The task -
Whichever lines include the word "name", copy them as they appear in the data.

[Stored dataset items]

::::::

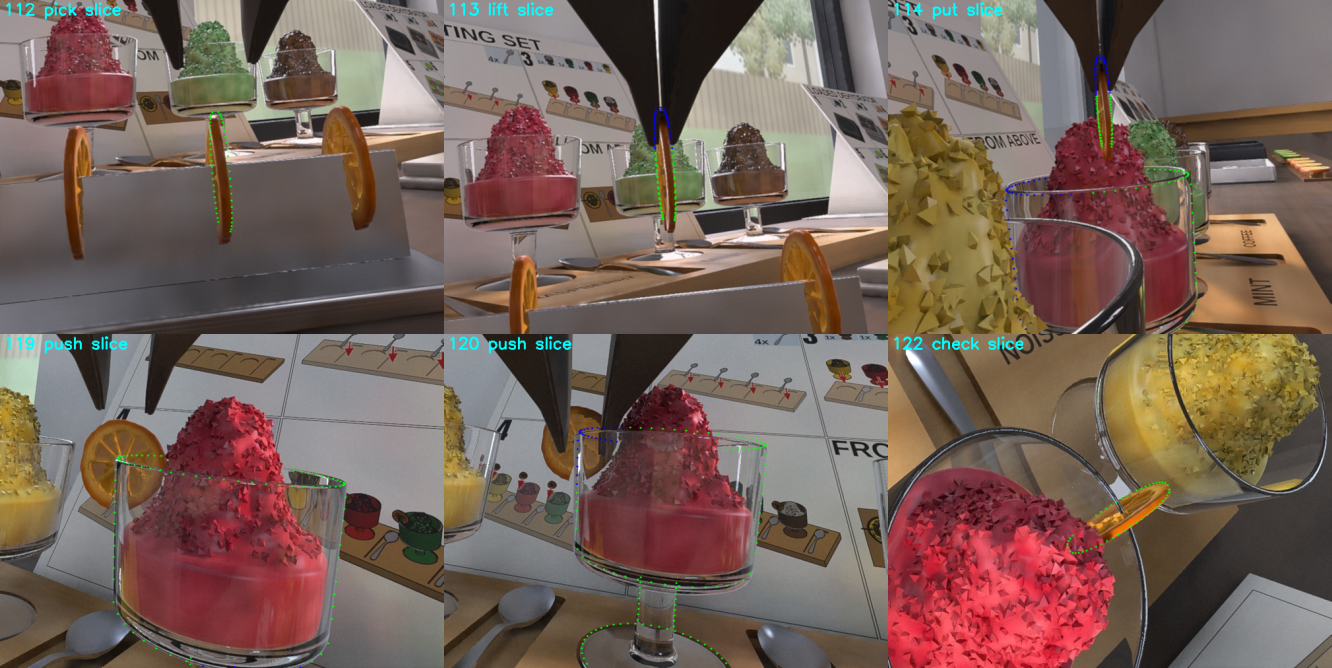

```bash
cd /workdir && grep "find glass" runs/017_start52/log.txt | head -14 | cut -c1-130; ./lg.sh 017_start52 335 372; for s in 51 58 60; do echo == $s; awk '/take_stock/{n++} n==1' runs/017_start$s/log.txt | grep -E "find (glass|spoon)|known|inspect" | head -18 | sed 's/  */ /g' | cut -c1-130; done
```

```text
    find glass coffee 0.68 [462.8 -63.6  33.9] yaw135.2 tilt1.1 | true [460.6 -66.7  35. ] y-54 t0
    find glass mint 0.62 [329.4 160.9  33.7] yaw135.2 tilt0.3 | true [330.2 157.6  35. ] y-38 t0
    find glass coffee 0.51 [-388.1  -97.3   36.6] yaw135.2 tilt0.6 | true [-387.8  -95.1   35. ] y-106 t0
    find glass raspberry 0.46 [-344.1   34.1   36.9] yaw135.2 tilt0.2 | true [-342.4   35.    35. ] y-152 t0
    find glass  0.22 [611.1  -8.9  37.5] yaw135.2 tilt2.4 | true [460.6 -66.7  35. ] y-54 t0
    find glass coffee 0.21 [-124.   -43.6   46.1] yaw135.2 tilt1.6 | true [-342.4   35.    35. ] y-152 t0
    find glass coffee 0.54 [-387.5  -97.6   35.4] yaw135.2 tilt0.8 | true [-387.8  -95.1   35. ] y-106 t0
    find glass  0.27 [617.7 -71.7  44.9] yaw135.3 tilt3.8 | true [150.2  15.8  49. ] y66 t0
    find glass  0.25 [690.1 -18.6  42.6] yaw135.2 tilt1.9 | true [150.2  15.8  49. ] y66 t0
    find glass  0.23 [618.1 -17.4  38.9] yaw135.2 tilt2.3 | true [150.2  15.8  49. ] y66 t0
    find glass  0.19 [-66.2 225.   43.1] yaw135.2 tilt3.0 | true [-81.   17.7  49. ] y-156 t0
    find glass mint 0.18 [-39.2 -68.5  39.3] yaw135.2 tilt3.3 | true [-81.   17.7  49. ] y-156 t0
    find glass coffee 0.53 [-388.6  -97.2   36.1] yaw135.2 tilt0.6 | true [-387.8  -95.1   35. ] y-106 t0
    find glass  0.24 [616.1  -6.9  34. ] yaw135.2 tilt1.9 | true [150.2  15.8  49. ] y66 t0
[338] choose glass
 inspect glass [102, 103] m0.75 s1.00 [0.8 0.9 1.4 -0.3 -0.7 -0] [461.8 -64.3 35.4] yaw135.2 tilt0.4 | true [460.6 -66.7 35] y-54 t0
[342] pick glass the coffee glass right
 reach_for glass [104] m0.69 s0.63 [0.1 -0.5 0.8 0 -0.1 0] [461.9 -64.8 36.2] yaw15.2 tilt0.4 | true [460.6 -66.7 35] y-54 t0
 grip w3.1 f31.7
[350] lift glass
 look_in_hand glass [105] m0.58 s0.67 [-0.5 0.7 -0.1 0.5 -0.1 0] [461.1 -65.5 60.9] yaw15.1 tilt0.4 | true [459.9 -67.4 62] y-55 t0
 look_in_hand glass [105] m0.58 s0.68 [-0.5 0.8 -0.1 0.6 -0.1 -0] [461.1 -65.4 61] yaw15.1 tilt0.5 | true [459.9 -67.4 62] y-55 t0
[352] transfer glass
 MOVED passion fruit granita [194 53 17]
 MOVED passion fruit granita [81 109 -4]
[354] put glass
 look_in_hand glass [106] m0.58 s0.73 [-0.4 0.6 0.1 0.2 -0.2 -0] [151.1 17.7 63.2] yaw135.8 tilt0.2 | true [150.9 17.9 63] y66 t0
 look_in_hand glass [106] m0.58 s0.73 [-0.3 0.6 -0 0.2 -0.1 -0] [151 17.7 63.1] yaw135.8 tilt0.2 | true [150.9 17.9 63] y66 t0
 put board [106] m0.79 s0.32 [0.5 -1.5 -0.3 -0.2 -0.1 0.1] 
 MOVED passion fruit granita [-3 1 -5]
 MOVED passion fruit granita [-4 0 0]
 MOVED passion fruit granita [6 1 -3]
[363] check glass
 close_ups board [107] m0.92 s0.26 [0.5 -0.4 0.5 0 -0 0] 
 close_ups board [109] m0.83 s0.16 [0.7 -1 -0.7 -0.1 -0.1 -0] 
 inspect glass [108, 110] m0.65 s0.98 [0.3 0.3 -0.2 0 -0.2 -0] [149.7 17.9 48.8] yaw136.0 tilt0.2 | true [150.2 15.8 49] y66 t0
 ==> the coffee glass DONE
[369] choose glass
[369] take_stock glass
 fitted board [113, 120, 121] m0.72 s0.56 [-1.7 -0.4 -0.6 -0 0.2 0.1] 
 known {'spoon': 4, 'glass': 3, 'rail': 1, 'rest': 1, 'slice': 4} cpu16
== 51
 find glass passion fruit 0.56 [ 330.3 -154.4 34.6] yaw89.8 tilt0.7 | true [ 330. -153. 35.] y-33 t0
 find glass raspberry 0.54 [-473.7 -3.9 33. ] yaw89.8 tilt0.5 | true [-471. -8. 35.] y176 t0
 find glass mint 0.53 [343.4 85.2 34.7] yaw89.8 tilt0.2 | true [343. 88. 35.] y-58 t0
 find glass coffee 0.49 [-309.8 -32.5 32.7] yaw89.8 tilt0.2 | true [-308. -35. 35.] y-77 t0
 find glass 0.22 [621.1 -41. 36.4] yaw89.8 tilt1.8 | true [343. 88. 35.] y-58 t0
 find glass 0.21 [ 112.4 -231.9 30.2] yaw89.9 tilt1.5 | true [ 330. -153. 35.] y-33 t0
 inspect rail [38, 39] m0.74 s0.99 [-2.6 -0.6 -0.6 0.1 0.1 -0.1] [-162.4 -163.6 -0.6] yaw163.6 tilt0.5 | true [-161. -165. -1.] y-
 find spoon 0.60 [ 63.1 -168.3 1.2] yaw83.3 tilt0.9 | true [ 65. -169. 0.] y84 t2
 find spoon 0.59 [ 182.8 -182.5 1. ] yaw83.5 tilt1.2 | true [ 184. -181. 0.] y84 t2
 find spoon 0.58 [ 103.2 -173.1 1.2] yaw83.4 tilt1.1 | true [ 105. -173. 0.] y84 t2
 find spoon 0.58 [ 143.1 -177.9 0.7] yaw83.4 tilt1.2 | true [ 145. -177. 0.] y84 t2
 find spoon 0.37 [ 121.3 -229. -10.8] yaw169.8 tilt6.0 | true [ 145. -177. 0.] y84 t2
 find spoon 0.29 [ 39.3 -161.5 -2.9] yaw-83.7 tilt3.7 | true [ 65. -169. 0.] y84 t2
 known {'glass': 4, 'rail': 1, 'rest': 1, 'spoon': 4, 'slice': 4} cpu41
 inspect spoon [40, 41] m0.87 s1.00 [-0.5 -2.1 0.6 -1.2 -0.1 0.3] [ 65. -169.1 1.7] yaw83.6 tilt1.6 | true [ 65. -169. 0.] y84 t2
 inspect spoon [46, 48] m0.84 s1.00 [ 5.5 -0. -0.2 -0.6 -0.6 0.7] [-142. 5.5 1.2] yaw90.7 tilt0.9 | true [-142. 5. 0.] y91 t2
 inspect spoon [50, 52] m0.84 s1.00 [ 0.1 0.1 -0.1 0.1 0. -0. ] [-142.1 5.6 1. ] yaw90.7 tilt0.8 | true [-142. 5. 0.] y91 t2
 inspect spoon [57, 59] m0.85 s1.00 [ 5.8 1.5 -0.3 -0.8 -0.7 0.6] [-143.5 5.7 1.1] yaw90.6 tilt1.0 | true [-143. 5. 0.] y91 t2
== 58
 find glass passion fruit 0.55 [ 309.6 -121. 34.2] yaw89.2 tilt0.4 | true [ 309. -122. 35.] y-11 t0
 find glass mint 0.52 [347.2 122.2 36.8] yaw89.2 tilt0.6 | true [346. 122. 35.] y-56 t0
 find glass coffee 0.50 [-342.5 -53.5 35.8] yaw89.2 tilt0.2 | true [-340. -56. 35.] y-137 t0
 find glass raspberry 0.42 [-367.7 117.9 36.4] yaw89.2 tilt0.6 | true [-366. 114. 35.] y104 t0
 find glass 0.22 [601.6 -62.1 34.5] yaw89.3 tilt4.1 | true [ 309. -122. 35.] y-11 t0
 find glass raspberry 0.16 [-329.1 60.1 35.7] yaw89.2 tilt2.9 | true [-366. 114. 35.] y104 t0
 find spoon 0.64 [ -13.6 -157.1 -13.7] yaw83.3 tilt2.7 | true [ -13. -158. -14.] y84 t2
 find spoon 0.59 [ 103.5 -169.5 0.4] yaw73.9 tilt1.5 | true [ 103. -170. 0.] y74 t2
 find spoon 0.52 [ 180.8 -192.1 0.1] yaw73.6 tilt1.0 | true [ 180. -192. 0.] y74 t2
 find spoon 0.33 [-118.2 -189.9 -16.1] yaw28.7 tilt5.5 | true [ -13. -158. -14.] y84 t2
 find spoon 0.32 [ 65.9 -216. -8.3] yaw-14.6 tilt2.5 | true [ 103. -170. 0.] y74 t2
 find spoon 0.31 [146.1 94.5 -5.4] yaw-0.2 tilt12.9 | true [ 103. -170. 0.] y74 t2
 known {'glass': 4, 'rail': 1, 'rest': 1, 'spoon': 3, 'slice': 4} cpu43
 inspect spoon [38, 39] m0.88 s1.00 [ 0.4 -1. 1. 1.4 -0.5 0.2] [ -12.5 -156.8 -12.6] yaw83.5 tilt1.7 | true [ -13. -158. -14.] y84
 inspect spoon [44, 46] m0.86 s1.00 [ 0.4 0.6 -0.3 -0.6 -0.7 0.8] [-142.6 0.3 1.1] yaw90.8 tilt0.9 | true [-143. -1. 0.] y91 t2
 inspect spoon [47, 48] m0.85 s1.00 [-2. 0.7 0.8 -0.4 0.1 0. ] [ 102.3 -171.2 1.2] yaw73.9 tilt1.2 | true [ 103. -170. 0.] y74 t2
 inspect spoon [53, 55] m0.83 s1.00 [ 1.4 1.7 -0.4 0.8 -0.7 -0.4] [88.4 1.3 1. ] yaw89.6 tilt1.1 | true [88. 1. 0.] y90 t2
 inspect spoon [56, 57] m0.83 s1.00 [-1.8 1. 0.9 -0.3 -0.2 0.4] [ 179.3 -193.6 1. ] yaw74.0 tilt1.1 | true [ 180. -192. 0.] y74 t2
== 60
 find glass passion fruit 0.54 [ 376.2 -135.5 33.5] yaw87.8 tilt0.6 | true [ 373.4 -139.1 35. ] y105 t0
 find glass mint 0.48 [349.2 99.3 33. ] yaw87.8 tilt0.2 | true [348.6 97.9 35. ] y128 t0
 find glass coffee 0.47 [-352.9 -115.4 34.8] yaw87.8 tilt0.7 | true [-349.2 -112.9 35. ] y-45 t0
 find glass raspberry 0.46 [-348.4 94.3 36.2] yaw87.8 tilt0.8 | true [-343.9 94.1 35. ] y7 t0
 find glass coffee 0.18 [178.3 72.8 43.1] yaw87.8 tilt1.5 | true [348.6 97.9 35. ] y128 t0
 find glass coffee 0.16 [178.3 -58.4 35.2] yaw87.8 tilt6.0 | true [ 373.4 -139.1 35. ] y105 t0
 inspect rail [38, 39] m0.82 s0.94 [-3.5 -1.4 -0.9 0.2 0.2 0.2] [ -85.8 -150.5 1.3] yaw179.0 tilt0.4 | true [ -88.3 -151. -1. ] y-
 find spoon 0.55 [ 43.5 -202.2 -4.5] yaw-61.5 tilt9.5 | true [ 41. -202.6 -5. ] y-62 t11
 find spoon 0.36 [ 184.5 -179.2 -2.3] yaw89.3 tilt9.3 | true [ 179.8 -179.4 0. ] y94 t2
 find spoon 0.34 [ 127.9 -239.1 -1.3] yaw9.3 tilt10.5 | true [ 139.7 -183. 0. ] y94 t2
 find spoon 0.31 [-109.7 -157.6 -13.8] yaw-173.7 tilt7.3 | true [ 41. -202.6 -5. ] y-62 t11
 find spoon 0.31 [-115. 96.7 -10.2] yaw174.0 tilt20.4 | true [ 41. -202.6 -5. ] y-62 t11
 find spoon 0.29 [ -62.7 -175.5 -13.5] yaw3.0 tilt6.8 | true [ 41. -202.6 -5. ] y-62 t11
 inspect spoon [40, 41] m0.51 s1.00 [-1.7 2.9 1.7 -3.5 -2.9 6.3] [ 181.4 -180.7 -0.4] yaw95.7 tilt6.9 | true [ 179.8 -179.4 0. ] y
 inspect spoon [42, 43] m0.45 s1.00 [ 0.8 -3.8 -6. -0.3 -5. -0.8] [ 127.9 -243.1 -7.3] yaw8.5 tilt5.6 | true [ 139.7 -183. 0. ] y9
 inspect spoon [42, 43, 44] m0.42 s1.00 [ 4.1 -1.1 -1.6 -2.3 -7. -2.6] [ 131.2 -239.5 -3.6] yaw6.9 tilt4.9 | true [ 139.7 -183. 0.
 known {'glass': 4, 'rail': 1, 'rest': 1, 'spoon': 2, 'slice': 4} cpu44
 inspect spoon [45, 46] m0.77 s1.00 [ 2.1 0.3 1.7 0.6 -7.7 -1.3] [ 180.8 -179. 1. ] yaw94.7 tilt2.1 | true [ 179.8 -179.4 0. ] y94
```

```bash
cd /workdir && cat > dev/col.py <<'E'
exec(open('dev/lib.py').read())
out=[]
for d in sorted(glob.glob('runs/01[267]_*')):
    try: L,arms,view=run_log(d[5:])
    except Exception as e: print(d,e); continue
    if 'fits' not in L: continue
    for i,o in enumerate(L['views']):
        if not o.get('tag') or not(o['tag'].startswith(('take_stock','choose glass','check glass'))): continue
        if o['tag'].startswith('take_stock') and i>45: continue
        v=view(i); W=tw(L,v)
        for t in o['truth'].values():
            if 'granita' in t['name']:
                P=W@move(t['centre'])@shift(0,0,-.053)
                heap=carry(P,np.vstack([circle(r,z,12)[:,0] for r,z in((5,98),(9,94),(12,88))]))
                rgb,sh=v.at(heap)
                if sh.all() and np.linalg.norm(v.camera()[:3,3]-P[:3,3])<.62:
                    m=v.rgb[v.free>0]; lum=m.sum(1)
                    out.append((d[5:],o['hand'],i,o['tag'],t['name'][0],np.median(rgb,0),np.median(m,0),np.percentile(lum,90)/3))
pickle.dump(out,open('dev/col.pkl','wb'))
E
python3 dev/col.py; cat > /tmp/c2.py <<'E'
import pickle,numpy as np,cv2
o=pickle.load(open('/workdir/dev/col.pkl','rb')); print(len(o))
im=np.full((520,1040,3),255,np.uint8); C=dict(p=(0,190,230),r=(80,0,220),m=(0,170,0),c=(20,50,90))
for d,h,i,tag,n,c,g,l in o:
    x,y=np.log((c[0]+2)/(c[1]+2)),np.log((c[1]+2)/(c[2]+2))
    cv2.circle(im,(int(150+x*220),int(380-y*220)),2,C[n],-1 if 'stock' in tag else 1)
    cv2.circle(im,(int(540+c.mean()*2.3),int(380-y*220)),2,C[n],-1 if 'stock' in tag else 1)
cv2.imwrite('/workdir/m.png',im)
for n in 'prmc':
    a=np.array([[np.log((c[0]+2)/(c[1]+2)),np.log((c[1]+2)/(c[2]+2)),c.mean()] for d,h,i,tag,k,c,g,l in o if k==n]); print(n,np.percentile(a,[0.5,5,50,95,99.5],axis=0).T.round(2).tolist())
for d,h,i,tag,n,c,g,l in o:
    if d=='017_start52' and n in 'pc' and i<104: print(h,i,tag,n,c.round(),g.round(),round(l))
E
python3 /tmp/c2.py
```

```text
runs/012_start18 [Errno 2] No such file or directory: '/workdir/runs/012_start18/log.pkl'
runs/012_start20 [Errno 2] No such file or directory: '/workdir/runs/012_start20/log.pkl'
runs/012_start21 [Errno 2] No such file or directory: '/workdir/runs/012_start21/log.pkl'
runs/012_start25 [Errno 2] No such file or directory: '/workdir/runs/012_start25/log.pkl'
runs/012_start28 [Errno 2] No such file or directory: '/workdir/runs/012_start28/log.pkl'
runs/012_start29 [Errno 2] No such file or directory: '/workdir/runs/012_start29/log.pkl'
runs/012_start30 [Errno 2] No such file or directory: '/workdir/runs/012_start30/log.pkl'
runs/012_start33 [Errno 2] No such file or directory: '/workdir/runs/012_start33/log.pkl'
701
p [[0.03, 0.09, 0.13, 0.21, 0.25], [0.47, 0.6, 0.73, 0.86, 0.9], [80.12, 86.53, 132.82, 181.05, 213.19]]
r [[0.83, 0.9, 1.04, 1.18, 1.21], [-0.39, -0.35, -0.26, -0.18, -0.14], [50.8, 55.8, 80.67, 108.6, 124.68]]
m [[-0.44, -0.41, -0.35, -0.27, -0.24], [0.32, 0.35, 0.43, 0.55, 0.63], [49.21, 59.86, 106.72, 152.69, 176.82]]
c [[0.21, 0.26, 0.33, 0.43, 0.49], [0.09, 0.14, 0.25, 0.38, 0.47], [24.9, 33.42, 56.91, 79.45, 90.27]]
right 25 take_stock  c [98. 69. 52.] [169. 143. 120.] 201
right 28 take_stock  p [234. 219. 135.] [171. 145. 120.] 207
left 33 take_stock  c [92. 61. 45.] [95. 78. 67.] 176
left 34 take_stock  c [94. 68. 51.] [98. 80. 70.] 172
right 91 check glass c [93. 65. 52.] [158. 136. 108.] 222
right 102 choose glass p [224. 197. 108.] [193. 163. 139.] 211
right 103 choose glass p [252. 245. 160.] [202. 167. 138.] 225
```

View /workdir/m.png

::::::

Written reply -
            if 'granita' in t['name']:
                    out.append((d[5:],o['hand'],i,o['tag'],t['name'][0],np.median(rgb,0),np.median(m,0),np.percentile(lum,90)/3))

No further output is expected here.